Your AI Tools Are a Trade Secret Risk: How to Protect Proprietary Data When Using OpenAI, Microsoft, and Google

By CrossBorder IP · Published May 19, 2026

Your AI Tools Are a Trade Secret Risk: How to Protect Proprietary Data When Using OpenAI, Microsoft, and Google

Your team is using AI tools every day. ChatGPT to draft documents. GitHub Copilot to write code. Microsoft Copilot to summarise internal meetings. Each of these tools is genuinely useful.
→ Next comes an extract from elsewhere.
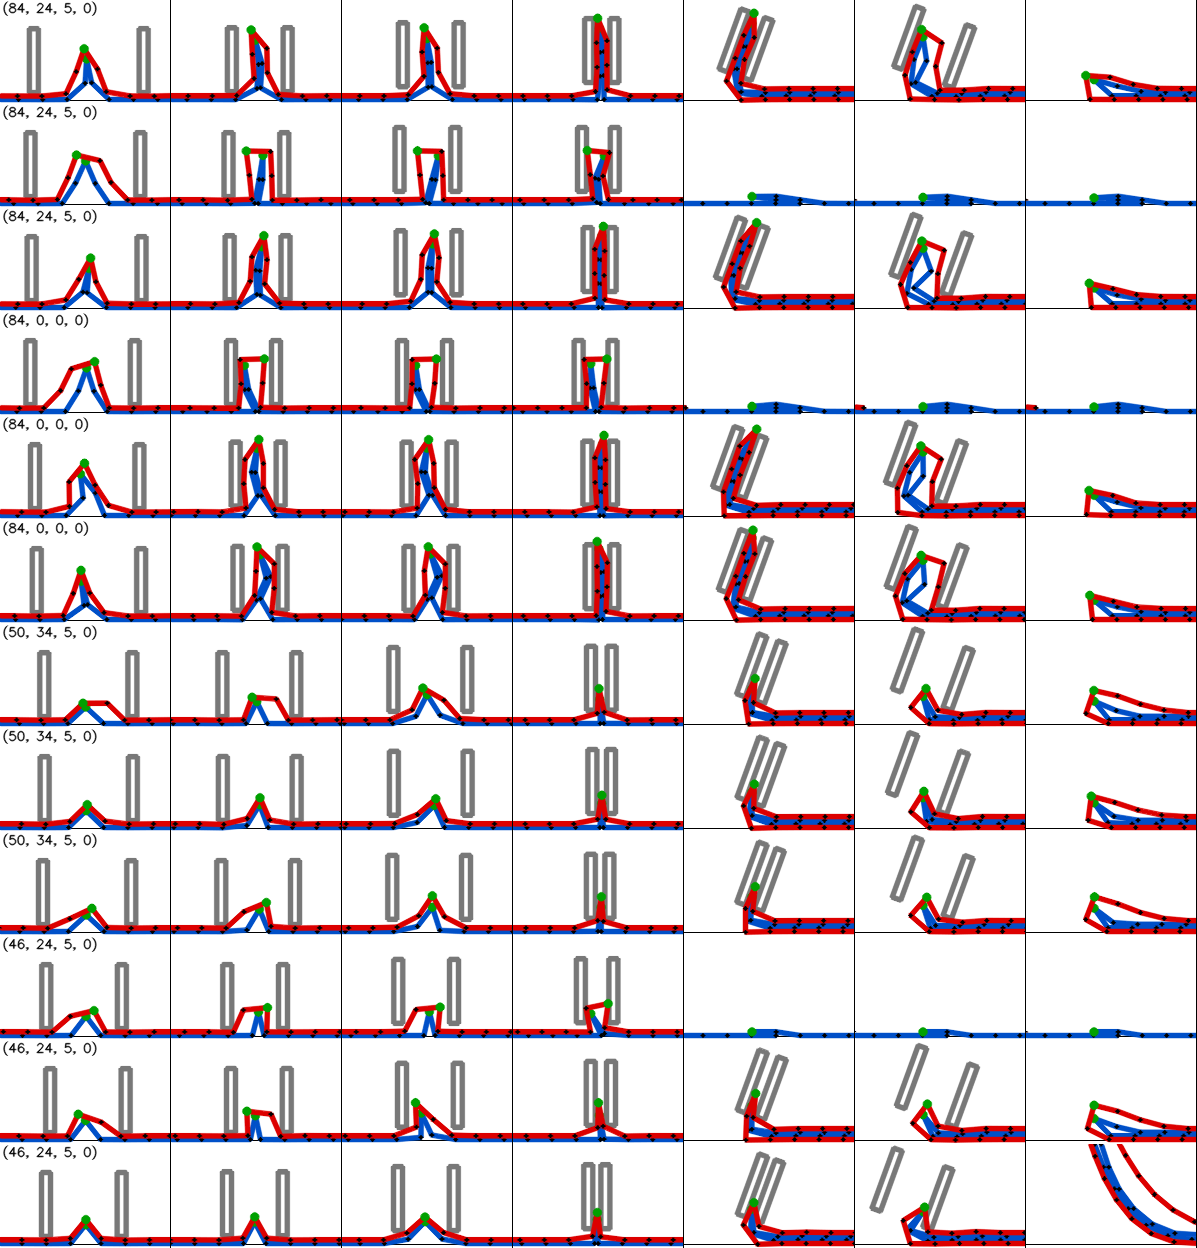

Each of them is also a potential trade secret risk — and most companies using them have not read the terms carefully enough to understand what rights they are giving away.

Companies are routinely sharing proprietary source code, client lists, internal financial data, product roadmaps, and unpublished research with AI vendors — sometimes knowingly, often not — under terms that give those vendors the right to use that information to train future models or improve their services.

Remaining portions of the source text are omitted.